MICROLENSING: At any given time, only one in a million stars in the Galactic bulge is significantly brightened due to the bending of its light caused by the gravitational field of an intervening foreground star, a phenomenon known as (galactic) gravitational microlensing. However, daily monitoring of hundreds of millions of stars by survey teams (such as OGLE or MOA) results in about 1000 on-line alerts of ongoing microlensing events per year. A planet orbiting the foreground 'lens' star can reveal its existence by producing a brief deviation on the observed light curve, lasting from days for a Jupiter down to hours for an Earth. Since 1997, members of our group have been involved in the PLANET (Probing Lensing Anomalies NETwork) collaboration, which was the first systematic effort to hunt for extra-solar planets by means of high-cadence round-the-clock follow-up observations on ongoing microlensing events. While PLANET used a network of staffed 1m-class optical telescopes, we pioneered the use of 2.0m robotic telescopes with RoboNet-1.0 and now RoboNet-II, as well as the deployment of algorithmic schemes for optimal target selection and anomaly detection resulting in the ARTEMiS (Automated Robotic Terrestrial Exoplanet Microlensing Search) system.
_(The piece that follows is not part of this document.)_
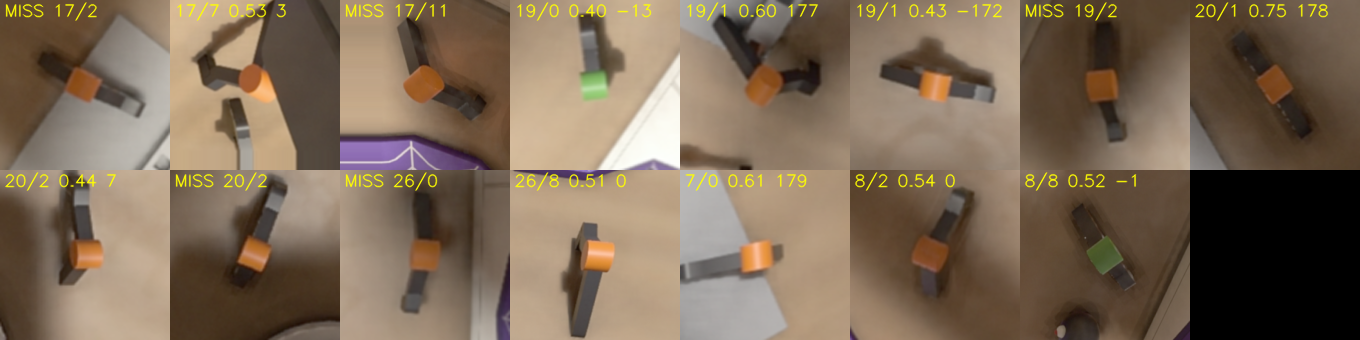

A fully-deterministic microlensing campaign with RoboNet-II and MiNDSTEp (Microlensing Network for the Detection of Small Terrestrial Exoplanets) will lead to a census of cool planets down to Earth mass and even below orbiting either Galactic disk and bulge stars, and thereby probe models of planet formation and orbital evolution in a region that is not reasonably accessible by any other means.

Rocky exoplanet

Our efforts were crucial to the discovery of OGLE-2005-BLG-390Lb, the first cool rocky/icy exoplanet, which had a huge echo in the international news media. With 3-10 Earth masses orbiting at a few AU, OGLE-2005-BLG-390Lb occupied a unique position among the known exoplanets closest to the terrestrial planets of the Solar system at the time of its discovery. With a planetary signal that corresponds to a current snapshot, gravitational microlensing can reveal the presence of planets whose orbital period is too long for other techniques being applicable, but which are still too close to their parent star for a direct detection. The detection of a first Solar system look-alike by means of the microlensing event OGLE-2006-BLG-109 showed that planetary systems should be considered the rule rather than the exception, and that the Solar system is unlikely to be unique in the Universe.

DEBRIS DISKS: Submillimetre-wavelength observations allow us to detect belts of 'debris' around nearby stars. The debris is generated by collisions between extrasolar comets, giving us a way to infer the presence of bodies as small as a few km across.

debris disk

The structure within the belts can be used to pinpoint the locations of perturbing planets. In addition, the inferred number of comets tells us what the environment might be like for any Earth-like planets around these stars, for example whether impact events are common or rare. The figure shows the debris belt around the nearby star epsilon Eridani.